皆様、今晩は。
とても気に入っている風景ーまるで白昼夢のような(沖縄県金武町社交街)


奇数月の第二土曜日を基本として、吉祥寺「ALBORADA」でサンバセッションを行なっています。
これは、もう今は無い高田馬場「CORCOVADO」のサンバセッションを引き継いで行なっているもので、「CORCOVADO」から数えるともう7~8年続いています。
第一部はバンドによる演奏、第二部はお客様の唄―演奏(セッション)になり、毎回、セッションの盛り上がりは我々バンドの側としてもとても楽しませてもらっています。

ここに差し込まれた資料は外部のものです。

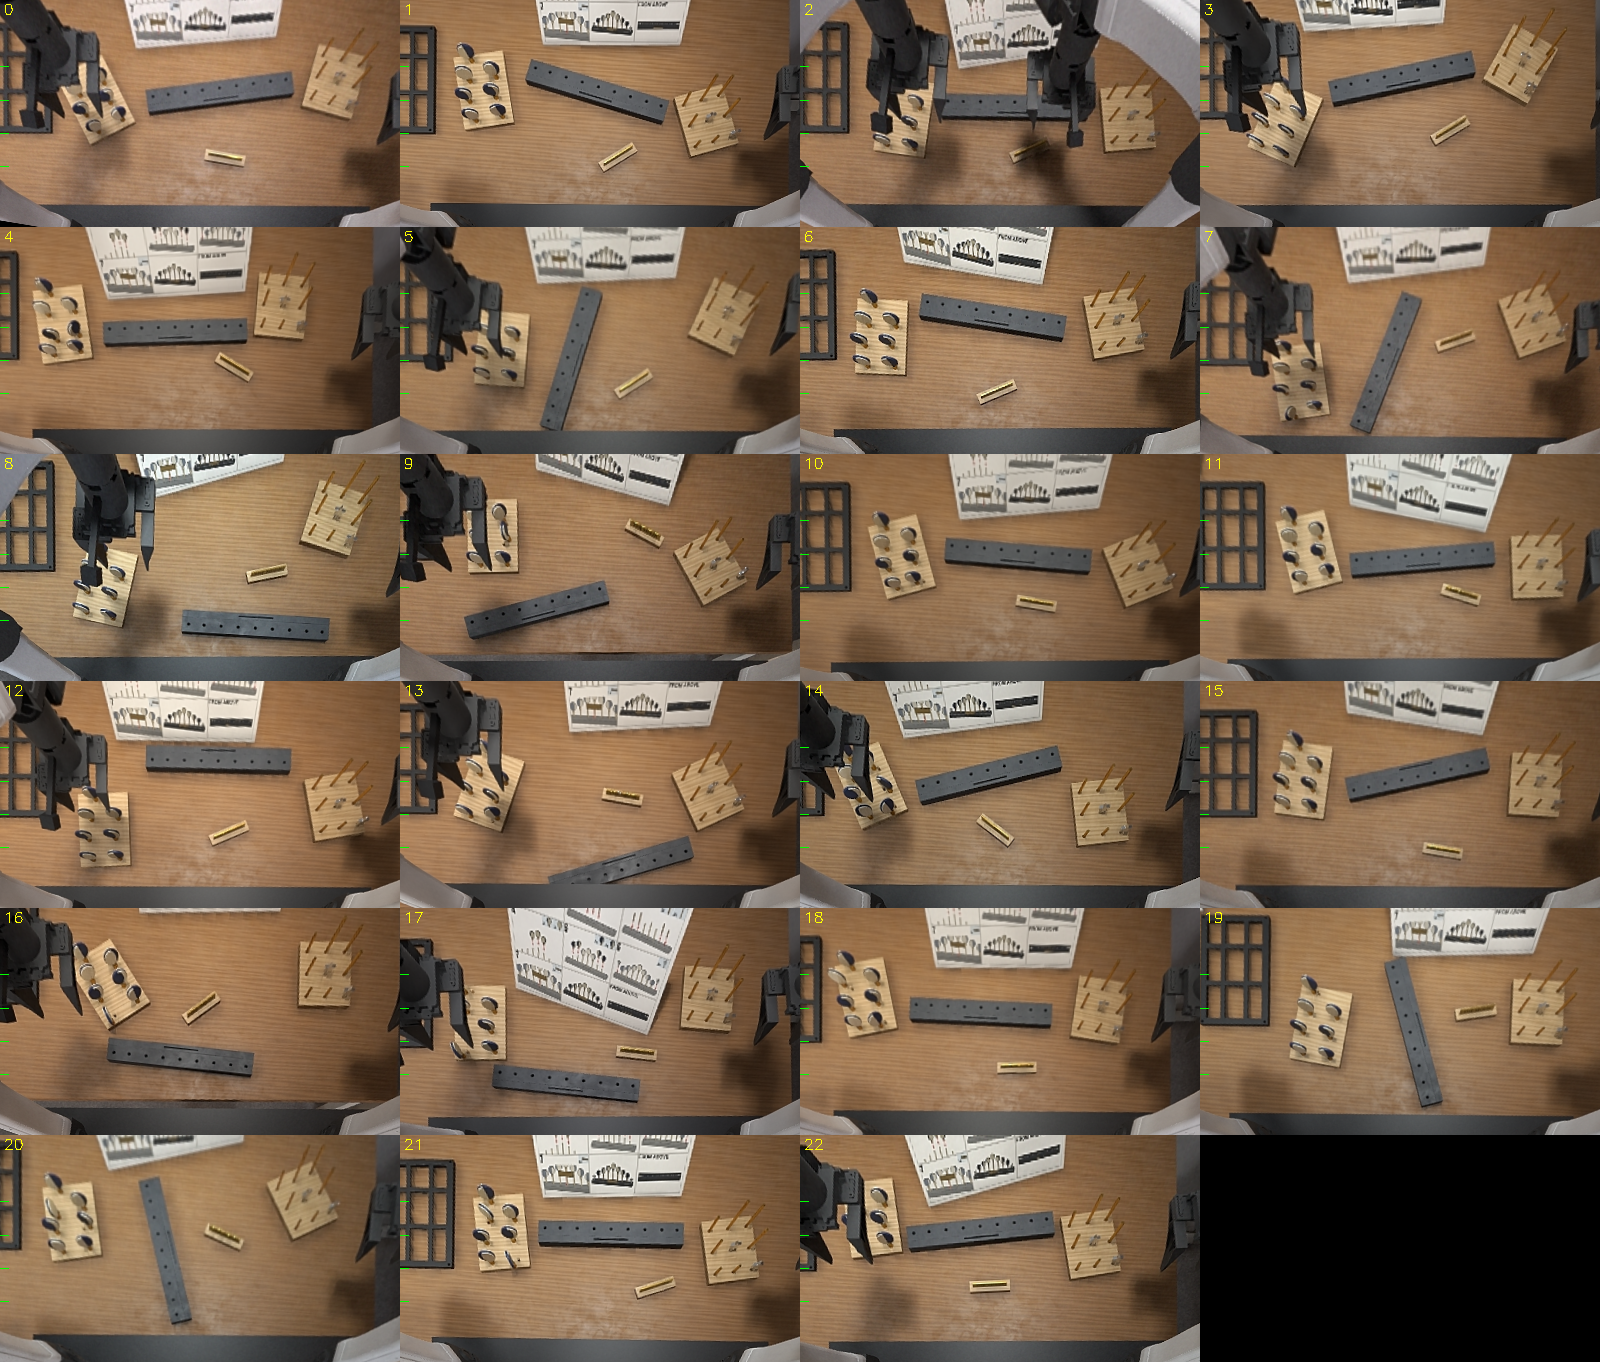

先日、何の拍子か、第二部の演者それぞれに、演奏前に「お題拝借」をしようということになったんですね(昔TBSラジオの深夜放送で那智・チャコ(野沢那智・白石冬美ですよね)のパック・イン・ミュージックという番組の中でこういうコーナーがあったことを覚えている方はいますか。)。
で、お題は「自分が泣いたとき」。
これを語ってから各人、唄や演奏に入っていくんです。
こういう企画も面白いですね。人となりが見えるようで。
色々と出てきました。
やはり、映画とかドラマ、音楽などがきっかけになっている方が多かったように思います。
例えば、私は最終回に弱いとか、子ども、動物系に弱いとか、あの曲を聴くと涙が出てしまうとか。
皆、結構あるんですね。
で、小生はというと、はたと考えてしまいました。
そういう経験が殆ど無いのです。
感動することは多々あるし、悲しい思いをすることもありますが、不思議と涙というものは出ません。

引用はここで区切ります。